How to Determine the Best Treatment For You
Many factors come into play when determining a migraine treatment plan. During consultations, plans are crafted with your individual needs in mind. The main reason is that every treatment for migraine is going to vary from patient to patient. That’s why it’s critical to work with a medical professional who understands migraine and can determine a viable plan.
One of the most significant factors to take into consideration when developing your plan is how debilitating the migraines are when they present. How frequently do they occur? Answering these questions will help determine if you need acute or preventive treatment. Discussing these symptoms and options can happen during your initial consultation.
- During your visit, you may hear questions, including:
- Can you remember how quickly your migraines occur and reach their peak?
- How often do you experience a migraine in the morning?
- Of these migraine headaches, how many of them are entirely symptomatic before you attempt to find solutions?
- Do you feel nauseous during migraine headaches? If so, when do the symptoms present and how bad are they?
Answers to these questions, as well as others, will help develop a strategy for your treatment plan. These answers will help to rule out some strategies, as well as create a starting point for others. Ultimately, the goal is to get your life back, since pain can cause depression, anxiety, cause you to have difficulty completing day to day activities.
Can Ketamine Work to Relieve Migraine Pain?
If changing your lifestyle or avoiding triggers have not worked to stop your severe migraine headaches, and traditional migraine medications are not effective enough to allow you to live your life pain-free, you might consider ketamine infusion therapy.
Here is the science behind the effectiveness of ketamine on migraine: working as a dissociative anesthetic acting on glutamate binding sites at the NMDA (N-methyl-D-aspartate) receptor, ketamine also acts on muscarinic receptors. Use of IV ketamine has been introduced in a variety of studies for refractory pain. These studies, including those using intranasal ketamine, have been shown to reduce a migraine sufferer’s aura symptoms. IV ketamine users showed a significant improvement in their pain scores with reports of a few side effects.
According to the study, patients started with a dose of 0.1 mg/kg/h. These dosages were increased by 0.1 mg/kg/hr once every three to four hours, according to the patient’s tolerance. The goal was to achieve a target pain score of three out of ten. Then, the goal was to maintain that score for eight hours.
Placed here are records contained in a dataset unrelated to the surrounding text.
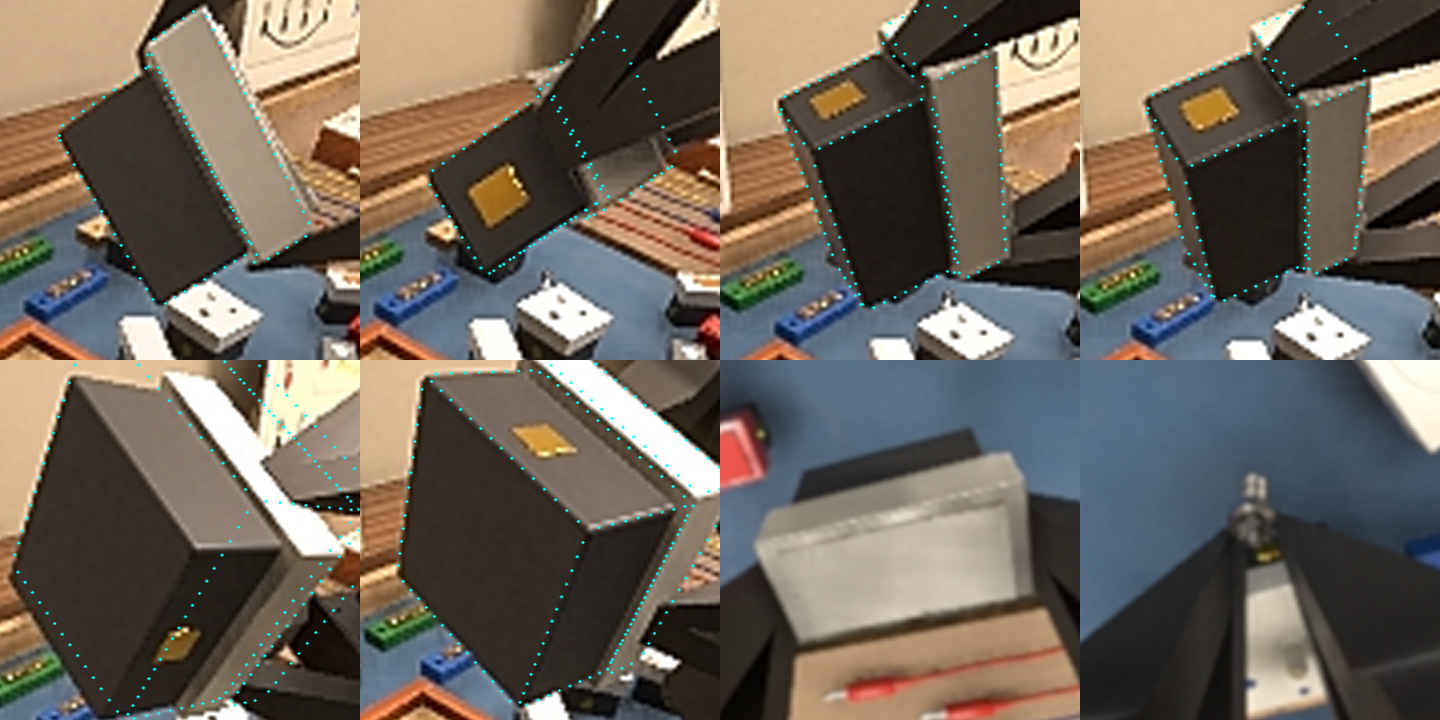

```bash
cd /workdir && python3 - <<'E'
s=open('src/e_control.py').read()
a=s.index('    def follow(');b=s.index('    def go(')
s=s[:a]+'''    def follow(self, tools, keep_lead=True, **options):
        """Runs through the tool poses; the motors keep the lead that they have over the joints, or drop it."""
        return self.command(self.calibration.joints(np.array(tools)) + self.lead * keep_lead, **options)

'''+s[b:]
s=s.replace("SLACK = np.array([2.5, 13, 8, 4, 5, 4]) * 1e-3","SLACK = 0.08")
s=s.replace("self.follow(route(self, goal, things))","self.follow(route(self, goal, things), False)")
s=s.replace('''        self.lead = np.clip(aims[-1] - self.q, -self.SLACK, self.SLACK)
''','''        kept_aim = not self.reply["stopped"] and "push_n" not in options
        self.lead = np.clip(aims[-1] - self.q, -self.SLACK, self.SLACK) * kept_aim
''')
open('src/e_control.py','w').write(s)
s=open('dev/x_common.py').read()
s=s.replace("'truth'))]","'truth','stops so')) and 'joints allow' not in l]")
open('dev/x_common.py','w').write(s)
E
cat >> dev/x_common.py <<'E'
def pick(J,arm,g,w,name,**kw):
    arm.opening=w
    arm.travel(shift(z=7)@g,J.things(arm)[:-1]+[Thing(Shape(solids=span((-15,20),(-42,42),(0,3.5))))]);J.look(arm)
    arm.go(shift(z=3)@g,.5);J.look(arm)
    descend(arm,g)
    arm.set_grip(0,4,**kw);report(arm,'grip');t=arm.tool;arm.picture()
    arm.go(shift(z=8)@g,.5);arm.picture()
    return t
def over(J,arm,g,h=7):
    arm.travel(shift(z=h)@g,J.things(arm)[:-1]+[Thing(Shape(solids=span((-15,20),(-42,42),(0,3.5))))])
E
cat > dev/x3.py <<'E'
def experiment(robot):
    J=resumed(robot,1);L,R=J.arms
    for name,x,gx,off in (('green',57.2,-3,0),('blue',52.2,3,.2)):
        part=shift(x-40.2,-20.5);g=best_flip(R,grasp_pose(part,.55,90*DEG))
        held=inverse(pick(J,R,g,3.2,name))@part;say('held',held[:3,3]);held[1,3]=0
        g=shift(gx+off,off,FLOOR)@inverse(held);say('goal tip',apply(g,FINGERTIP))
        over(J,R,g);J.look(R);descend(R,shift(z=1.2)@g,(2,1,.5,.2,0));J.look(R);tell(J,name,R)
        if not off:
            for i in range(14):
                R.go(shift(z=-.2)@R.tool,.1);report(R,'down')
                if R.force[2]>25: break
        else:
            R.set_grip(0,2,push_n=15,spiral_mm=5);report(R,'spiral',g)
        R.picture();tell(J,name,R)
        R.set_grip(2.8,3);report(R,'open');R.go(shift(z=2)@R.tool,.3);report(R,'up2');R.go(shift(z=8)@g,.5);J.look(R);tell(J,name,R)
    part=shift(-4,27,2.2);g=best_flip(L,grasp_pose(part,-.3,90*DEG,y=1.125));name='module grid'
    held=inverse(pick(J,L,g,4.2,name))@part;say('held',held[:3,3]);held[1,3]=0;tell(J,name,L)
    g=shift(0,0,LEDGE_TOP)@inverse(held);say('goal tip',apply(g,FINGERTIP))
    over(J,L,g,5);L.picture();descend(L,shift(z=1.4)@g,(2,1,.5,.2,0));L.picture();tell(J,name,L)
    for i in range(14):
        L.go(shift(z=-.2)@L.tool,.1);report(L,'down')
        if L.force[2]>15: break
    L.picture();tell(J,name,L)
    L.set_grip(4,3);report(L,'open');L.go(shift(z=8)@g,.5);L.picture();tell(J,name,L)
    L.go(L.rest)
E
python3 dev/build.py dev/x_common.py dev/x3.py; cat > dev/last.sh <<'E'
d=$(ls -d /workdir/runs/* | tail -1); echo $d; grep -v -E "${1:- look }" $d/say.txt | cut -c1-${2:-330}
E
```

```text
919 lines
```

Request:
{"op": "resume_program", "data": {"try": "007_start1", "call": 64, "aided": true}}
According to the study, “Subsequently, the infusion was decreased by 0.2 mg/kg/h every three to four hours until the infusion rate reached 0 mg/kg/h.” Ultimately, IV ketamine was able to relieve pain in these patients without presenting significant side effects.
Why is Ketamine Different?
The last thing anyone wants to experience is side effects when receiving treatment therapies. Using IV Ketamine as a treatment for migraine headache results in few significant side effects. When physicians use IV ketamine, it reaches the brain quickly to help relieve pain. Once the ketamine reaches your brain, MNDA receptors are blocked. That’s when patients begin experiencing pain relief. When other medications fail to lessen the effects of a migraine, Ketamine is often the recommendation.